Although voters across the country are weighing issues ranging from the economy to health care to immigration as they ponder their 2008 election choices, the war on terror remains the most pressing reality for Judea Pearl.
Pearl, a professor of computer science at the University of California, Los Angeles, and the father of slain reporter Daniel Pearl, addressed an audience of about 50 in the Branford College common room Tuesday in a talk titled “Confronting the Ideology of Terror.”
In a thick accent, Pearl discussed how his experiences with his son — who, as the South Asia bureau chief for the Wall Street Journal, was murdered by Islamic militants in Karachi, Pakistan, in 2002 — have informed his efforts to combat hatred and violence through fostering collaboration between different cultures around the world. Attendees, who were mostly middle-aged or elderly, were a mix of students, residents from in and around New Haven and University affiliates.

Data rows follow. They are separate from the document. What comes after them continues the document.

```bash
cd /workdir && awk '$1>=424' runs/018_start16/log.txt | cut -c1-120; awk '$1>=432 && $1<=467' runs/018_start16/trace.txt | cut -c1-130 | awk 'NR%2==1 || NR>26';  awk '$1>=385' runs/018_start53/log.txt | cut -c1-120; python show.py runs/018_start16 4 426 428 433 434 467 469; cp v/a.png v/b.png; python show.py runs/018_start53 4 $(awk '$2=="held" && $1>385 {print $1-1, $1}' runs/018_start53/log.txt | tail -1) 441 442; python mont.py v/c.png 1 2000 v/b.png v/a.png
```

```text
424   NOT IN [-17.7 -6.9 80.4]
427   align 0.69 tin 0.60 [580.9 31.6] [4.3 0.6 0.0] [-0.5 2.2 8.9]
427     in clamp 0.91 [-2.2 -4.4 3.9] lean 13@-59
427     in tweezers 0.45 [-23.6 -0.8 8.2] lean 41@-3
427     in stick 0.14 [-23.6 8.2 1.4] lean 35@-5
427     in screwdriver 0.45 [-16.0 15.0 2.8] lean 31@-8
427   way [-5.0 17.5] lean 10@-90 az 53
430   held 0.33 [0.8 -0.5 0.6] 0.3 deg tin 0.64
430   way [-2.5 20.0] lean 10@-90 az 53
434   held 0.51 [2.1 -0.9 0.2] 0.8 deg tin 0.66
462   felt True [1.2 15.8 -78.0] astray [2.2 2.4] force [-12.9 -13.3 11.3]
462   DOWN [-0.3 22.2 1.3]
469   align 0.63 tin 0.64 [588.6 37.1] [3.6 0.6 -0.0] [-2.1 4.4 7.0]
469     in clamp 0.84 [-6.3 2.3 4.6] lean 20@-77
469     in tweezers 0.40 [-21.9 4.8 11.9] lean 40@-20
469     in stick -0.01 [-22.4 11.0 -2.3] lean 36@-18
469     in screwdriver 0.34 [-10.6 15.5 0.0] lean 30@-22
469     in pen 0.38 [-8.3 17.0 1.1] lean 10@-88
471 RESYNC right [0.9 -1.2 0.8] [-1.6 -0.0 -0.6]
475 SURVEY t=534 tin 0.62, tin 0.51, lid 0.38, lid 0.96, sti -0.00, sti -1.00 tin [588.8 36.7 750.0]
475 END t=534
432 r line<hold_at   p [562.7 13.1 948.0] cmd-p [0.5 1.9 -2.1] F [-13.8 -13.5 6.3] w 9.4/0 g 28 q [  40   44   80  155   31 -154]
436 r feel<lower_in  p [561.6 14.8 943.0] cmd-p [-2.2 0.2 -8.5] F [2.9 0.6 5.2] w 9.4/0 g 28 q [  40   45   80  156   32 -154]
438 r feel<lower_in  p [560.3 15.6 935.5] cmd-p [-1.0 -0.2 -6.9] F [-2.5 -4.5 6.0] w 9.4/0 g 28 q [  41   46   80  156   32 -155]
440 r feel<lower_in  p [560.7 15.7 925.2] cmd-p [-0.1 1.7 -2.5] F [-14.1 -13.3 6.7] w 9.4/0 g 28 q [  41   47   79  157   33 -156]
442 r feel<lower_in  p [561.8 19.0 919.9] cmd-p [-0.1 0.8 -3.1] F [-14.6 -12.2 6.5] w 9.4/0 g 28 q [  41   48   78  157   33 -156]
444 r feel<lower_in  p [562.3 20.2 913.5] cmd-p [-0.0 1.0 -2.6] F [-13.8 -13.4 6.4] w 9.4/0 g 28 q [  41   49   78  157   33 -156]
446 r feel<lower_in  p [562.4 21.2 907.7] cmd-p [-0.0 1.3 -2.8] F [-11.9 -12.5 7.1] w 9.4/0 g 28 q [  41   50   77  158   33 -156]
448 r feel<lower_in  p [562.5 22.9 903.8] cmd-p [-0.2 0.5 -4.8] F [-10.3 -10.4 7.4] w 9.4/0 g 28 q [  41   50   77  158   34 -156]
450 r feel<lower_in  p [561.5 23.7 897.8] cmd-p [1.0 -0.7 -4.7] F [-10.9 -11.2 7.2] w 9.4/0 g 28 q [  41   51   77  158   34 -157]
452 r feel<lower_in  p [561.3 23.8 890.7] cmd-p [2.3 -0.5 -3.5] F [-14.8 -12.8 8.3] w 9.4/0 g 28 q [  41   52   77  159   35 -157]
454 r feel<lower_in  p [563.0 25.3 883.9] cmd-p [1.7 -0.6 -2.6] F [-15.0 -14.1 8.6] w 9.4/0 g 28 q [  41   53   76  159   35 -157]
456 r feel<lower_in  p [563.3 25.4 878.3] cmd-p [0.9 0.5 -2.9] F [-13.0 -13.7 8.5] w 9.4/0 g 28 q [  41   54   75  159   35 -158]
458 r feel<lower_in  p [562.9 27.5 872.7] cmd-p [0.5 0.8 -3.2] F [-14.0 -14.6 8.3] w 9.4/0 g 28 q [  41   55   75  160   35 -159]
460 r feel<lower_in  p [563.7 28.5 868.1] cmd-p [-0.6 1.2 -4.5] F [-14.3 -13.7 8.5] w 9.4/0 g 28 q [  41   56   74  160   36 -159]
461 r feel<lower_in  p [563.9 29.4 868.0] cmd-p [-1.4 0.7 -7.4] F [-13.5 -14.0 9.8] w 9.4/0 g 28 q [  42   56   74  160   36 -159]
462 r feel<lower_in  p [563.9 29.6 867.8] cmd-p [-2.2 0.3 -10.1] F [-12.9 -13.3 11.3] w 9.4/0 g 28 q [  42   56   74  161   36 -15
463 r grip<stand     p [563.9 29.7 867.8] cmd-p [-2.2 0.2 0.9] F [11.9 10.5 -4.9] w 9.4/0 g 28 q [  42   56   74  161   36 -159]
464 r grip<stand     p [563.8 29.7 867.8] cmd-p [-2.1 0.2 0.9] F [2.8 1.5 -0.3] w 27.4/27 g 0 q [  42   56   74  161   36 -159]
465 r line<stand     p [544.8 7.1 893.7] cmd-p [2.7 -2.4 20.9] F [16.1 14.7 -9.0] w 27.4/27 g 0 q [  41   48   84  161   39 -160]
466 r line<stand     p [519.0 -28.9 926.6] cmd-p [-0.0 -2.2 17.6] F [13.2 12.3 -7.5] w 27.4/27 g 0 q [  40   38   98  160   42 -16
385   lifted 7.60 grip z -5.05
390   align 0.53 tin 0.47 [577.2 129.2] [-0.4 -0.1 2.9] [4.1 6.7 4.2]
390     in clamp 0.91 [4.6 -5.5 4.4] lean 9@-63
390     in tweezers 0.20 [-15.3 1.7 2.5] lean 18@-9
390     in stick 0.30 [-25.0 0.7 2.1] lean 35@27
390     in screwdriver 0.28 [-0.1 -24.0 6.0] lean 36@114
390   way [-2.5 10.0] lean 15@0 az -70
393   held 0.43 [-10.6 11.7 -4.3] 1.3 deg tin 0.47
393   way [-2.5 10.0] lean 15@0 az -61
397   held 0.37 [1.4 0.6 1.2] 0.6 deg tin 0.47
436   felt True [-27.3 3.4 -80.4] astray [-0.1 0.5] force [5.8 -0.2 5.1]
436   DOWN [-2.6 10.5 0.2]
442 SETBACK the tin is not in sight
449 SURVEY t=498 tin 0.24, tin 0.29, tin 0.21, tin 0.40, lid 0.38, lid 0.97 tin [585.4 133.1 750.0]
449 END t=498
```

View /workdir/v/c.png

Pearl opened his presentation by sharing his son Daniel’s final words, which were videotaped by his murderers. In the tape, the reporter identified himself and his family as Jews, and then made reference to a street named for his grandfather in a city in Israel.
Calling this final statement a “majestic poem,” Judea Pearl said he interpreted it as an indication of his son’s identification with his Jewish heritage as well as his son’s way of demonstrating his ability to speak freely to his family, his captors and the free world.
Pearl went on to discuss the Daniel Pearl Foundation, which he helped to establish in 2002 in response to his son’s death in order to “help contain the tsunami of hate that has swept our planet.”
“Hatred killed our son, and hatred we should fight for the rest of our lives with vengeance and tenacity,” Pearl, the president of the foundation, said.
But the goal of the foundation, he said, is to use goodwill, rather than force, to promote understanding and reconciliation.
A number of the foundation’s initiatives aim to foster understanding between different cultures through journalism and music — two of Daniel Pearl’s favorite activities. Through one of the foundation’s programs, Muslim journalists are invited to intern at U.S. newspapers, Pearl said, in order to give them the experience of participating in a free press and producing objective reporting — opportunities he said are hard to come by in much of the Muslim world.
The foundation’s other projects include a journalism program for high-school students around the world, Daniel Pearl World Music Days and an ongoing lecture series addressing Muslim-Jewish relations given by Judea Pearl and Akbar Ahmed, a professor of Islamic studies at American University.
Turning to the title of his talk, Pearl identified terror as the “targeting and killing of innocent, unarmed civilians” for the purpose of communicating a political message. He said the motivation to commit acts of terrorism often comes from religion — a force that can be both positive and dangerous.
One of the largest culprits in the spread of terrorism, Pearl said, is Al Jazeera, the Arabic television network, which reaches an audience of millions of people worldwide. Pearl said that by neglecting to censure terrorists, the network implicitly supports them, “creating a generation of Arabs that are full with combustible anger, humiliated and ready to explode.”
Pearl said Al Jazeera has inculcated into its audience a worldview in which the United States is portrayed as a villain. Members of the Western world should reach out in dialogue with Muslims to encourage understanding rather than ignorance, he recommended.
“Communication and education is the only way to overcome that ignorance,” he said.
Interviewed audience members said they were both interested in and impressed with Pearl’s discussion of terrorism and the ways in which his foundation seeks to combat it.
David Papermaster, a former professor of pathology at Yale and a current professor of neurology at the University of Connecticut, said he has been friends with Pearl for 30 years. Papermaster said he thinks the dangers of terrorism should be of great concern to Americans who want to ensure a safe future for their children.
“I’m terribly concerned with the issues [Pearl] identified,” Papermaster said, referring to the use of “anti-Western propaganda that justifies killing innocent people.”
Naina Saligram ’11, one of only a handful of students present, said she came to the event after seeing the 2007 film “A Mighty Heart,” which tells the story of Daniel Pearl’s life and death. Saligram, who like Daniel Pearl enjoys writing and music, said Pearl’s bold testament to his son was both tragic and inspiring.
“I didn’t expect him to be so adamant or outspoken,” she said.
Audience member Bruce Altman, a fellow of Branford College, said he was profoundly impressed by Pearl’s ability to turn the painful death of his son into an opportunity to work for positive change.
Several copies of the book “I Am Jewish,” an anthology of reflections on Daniel Pearl’s last words for which Judea Pearl was a co-editor, were handed out to attendants at the Tea.